How Saudi Arabia responded to Donald Trump’s plans
The oil war between Saudi Arabia and Russia continues. In order to strengthen its position in the market, the eastern country is ready to take serious steps and intends to increase production volumes. U.S. President Donald Trump supported Saudi Arabia’s plans, but noted that the cost of oil should not fall below a certain level, otherwise it will hurt American producers.

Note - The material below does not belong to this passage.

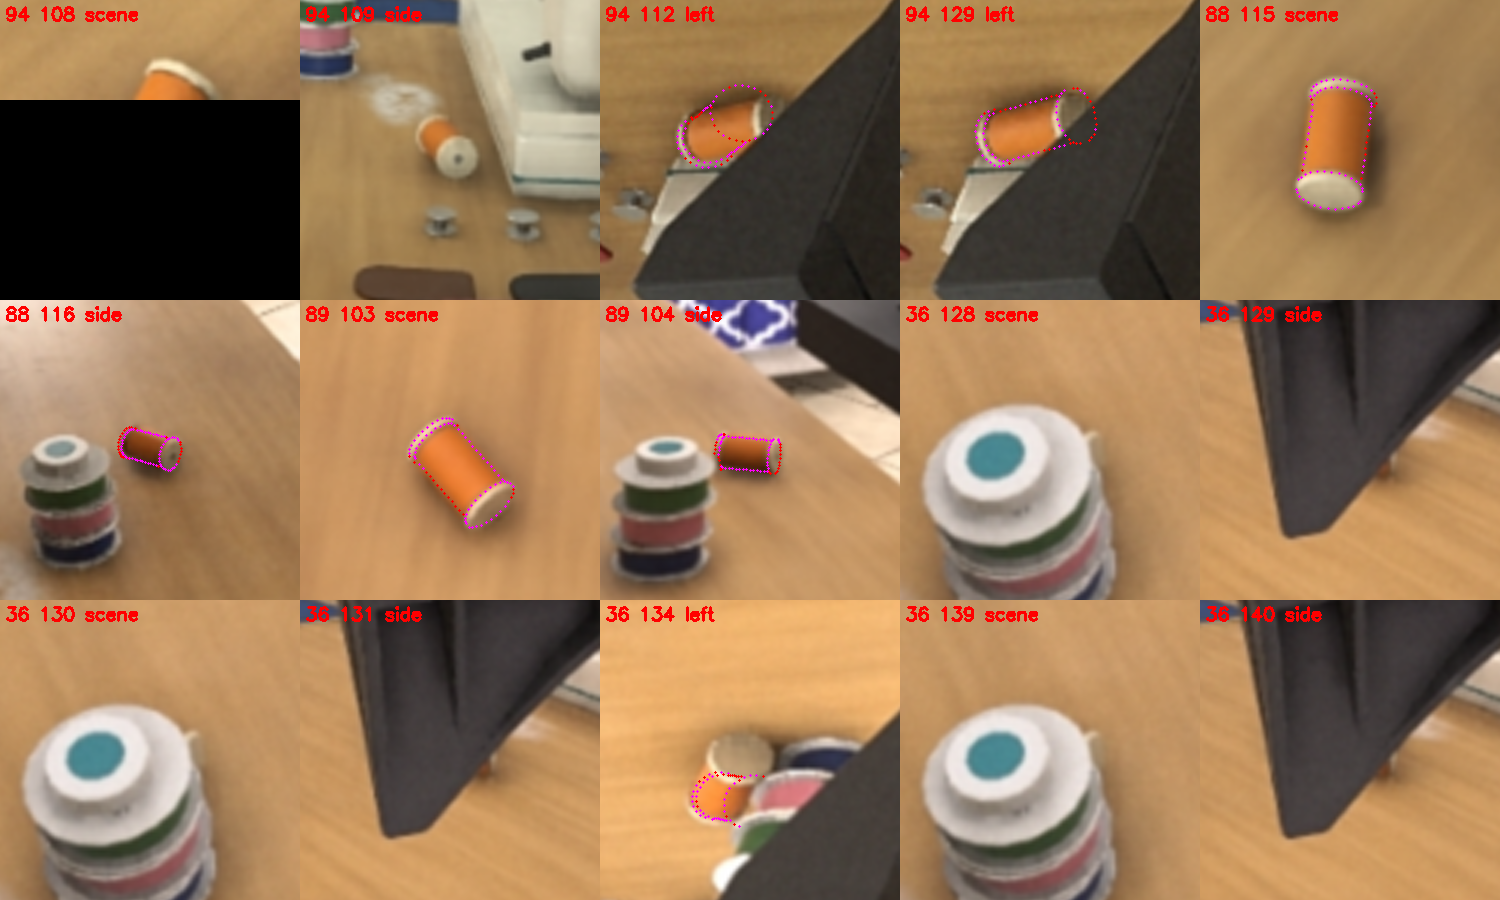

However, it seems that the Saudis have their own strategy, as two weeks after the talks with Trump the fuel price dropped significantly, which experts did not expect. After such a move, the White House warned Saudi Arabia about possible consequences of its decisions. It is worth mentioning that recently analysts suggested Donald Trump to unite with saudits, which would allow to regulate oil prices and not let them fall to the minimum values. However, the American president has so far taken a wait-and-see position. In his opinion, Russia and its eastern competitor should solve the difficult situation on their own. In case the countries do not find a compromise, then the US will intervene. It is important to find the best option, which will allow to benefit even at low cost of raw materials, while protecting the oil industry from losses.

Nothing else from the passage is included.